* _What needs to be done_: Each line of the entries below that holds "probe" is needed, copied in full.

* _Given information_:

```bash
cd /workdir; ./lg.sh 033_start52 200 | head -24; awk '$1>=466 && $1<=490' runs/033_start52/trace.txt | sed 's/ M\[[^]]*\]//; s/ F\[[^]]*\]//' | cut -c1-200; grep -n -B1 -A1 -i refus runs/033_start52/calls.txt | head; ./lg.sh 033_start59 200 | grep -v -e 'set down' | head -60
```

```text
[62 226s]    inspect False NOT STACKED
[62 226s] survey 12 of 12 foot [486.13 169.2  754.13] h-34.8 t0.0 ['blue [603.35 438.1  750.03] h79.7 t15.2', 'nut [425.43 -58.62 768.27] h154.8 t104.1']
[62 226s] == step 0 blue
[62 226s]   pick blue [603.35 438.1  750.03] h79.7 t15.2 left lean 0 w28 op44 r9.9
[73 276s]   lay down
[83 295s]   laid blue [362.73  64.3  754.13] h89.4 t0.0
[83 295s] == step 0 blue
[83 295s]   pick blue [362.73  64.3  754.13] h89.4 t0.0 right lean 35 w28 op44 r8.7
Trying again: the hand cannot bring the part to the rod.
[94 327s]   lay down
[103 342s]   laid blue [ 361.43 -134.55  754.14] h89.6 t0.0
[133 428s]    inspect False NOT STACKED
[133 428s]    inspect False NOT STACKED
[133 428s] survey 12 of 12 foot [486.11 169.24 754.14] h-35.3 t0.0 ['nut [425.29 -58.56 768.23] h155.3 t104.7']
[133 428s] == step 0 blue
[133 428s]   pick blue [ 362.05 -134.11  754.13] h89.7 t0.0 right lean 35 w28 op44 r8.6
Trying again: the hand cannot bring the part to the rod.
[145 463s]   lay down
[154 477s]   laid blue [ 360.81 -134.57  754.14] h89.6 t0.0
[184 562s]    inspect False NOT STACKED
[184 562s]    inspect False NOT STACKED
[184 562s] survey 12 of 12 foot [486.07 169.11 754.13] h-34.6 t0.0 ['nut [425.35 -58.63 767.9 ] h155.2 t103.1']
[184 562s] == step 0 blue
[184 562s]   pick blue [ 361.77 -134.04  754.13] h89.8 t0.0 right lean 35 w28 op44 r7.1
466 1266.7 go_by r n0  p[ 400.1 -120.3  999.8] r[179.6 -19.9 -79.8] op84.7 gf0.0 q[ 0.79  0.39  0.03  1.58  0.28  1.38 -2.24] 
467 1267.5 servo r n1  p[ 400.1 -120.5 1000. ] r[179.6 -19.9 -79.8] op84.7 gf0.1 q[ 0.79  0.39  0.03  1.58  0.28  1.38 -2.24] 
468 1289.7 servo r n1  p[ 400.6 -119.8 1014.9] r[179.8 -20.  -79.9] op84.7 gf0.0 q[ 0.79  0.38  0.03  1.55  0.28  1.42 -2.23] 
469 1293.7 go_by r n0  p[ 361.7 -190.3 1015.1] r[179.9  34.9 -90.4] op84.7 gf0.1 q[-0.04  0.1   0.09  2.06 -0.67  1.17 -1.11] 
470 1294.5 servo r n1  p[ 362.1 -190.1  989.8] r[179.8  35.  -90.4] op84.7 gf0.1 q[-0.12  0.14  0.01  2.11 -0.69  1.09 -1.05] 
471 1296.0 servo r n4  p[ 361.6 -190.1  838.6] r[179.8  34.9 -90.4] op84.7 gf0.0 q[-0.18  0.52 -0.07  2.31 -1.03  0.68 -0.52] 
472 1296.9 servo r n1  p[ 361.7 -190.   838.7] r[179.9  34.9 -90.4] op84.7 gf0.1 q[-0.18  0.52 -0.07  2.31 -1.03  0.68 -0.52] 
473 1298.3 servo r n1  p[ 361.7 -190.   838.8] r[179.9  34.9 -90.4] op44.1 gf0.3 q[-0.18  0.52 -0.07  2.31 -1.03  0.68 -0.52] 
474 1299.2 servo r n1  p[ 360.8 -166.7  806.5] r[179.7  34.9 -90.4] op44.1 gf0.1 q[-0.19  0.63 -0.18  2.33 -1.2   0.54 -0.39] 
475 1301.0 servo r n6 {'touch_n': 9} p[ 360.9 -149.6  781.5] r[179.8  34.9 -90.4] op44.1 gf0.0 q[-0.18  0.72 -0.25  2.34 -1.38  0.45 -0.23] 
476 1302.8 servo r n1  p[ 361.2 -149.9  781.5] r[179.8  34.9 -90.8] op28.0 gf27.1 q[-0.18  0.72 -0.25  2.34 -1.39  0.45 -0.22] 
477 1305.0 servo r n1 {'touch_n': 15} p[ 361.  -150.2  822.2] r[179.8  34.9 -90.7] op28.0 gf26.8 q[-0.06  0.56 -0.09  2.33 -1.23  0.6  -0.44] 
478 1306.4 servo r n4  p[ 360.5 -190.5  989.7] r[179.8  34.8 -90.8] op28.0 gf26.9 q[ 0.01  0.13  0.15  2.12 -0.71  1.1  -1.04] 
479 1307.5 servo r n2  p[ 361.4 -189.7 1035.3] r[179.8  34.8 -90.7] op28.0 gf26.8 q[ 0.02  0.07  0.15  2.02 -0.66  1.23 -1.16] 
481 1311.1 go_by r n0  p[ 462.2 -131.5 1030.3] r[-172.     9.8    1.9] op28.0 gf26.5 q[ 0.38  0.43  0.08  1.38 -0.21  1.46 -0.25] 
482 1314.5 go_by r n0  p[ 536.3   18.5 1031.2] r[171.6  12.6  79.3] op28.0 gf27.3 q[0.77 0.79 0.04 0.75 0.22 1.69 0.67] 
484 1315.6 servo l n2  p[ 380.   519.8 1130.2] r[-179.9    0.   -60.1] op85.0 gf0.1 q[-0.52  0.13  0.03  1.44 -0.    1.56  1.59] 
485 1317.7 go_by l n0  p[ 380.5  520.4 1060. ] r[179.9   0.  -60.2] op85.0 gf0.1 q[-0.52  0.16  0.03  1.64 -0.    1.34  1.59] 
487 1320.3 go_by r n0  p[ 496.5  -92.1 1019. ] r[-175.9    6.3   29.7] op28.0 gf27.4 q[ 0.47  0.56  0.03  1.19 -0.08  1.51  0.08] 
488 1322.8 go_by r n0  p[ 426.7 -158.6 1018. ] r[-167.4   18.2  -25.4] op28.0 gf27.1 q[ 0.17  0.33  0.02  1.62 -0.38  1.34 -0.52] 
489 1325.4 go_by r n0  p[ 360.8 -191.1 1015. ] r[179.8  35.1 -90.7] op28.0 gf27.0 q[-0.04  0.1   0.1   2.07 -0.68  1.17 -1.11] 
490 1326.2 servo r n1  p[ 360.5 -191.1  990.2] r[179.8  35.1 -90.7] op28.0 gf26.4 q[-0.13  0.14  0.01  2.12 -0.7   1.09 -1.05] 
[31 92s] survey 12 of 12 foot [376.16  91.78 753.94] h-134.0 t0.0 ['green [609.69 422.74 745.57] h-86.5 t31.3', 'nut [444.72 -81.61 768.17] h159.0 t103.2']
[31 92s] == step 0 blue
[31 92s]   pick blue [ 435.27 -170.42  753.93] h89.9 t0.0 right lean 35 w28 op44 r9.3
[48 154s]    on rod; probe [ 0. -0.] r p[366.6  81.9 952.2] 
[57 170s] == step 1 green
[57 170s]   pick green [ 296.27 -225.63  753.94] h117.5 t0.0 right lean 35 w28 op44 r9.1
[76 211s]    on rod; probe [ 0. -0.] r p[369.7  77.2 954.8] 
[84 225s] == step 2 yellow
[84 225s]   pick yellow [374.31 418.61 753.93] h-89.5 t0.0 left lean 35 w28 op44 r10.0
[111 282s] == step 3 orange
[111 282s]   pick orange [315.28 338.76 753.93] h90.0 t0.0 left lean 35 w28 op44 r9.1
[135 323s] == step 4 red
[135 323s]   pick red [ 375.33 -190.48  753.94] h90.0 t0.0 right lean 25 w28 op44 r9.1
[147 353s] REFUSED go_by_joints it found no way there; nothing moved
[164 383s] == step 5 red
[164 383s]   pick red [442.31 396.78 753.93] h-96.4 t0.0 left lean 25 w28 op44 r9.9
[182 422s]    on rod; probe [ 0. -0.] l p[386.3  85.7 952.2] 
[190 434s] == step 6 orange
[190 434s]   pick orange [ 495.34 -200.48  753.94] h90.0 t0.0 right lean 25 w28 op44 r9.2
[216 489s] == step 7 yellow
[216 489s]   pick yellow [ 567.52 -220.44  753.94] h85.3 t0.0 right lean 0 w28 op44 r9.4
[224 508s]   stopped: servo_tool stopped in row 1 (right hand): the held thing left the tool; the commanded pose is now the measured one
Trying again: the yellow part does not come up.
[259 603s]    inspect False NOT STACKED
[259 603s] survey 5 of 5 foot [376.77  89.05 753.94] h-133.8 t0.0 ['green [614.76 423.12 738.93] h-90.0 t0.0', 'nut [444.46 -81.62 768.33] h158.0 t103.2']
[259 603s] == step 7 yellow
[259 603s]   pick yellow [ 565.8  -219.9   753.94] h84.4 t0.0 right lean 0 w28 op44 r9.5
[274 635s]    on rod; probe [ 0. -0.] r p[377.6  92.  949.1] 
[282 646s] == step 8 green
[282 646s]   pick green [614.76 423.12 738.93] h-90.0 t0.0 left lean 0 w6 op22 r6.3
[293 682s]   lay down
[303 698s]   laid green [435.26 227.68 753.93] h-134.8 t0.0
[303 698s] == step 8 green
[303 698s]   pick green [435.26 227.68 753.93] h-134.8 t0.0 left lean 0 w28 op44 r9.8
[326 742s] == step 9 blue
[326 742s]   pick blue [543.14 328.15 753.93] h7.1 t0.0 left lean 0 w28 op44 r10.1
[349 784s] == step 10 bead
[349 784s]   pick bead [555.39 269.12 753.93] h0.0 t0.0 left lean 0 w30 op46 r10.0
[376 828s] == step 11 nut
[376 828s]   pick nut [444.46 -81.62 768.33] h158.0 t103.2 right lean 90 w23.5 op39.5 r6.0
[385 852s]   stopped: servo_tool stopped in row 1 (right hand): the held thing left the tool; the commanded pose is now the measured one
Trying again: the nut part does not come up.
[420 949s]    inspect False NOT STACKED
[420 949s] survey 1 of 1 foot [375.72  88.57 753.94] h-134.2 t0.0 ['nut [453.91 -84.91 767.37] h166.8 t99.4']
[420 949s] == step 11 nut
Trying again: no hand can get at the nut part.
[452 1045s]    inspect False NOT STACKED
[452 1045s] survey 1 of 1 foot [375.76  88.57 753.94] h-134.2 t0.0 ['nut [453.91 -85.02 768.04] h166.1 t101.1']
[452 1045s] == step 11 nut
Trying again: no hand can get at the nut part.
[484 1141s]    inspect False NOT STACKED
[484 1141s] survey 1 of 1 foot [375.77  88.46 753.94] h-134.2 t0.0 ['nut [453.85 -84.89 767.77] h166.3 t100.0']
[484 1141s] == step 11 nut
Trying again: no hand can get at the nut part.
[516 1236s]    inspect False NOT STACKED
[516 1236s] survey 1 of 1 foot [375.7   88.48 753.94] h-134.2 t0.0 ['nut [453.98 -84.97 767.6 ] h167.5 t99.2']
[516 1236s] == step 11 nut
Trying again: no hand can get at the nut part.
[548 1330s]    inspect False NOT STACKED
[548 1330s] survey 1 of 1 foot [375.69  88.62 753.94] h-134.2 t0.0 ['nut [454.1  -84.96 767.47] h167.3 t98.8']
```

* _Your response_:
[48 154s]    on rod; probe [ 0. -0.] r p[366.6  81.9 952.2] 
[76 211s]    on rod; probe [ 0. -0.] r p[369.7  77.2 954.8] 
[182 422s]    on rod; probe [ 0. -0.] l p[386.3  85.7 952.2] 
[274 635s]    on rod; probe [ 0. -0.] r p[377.6  92.  949.1] 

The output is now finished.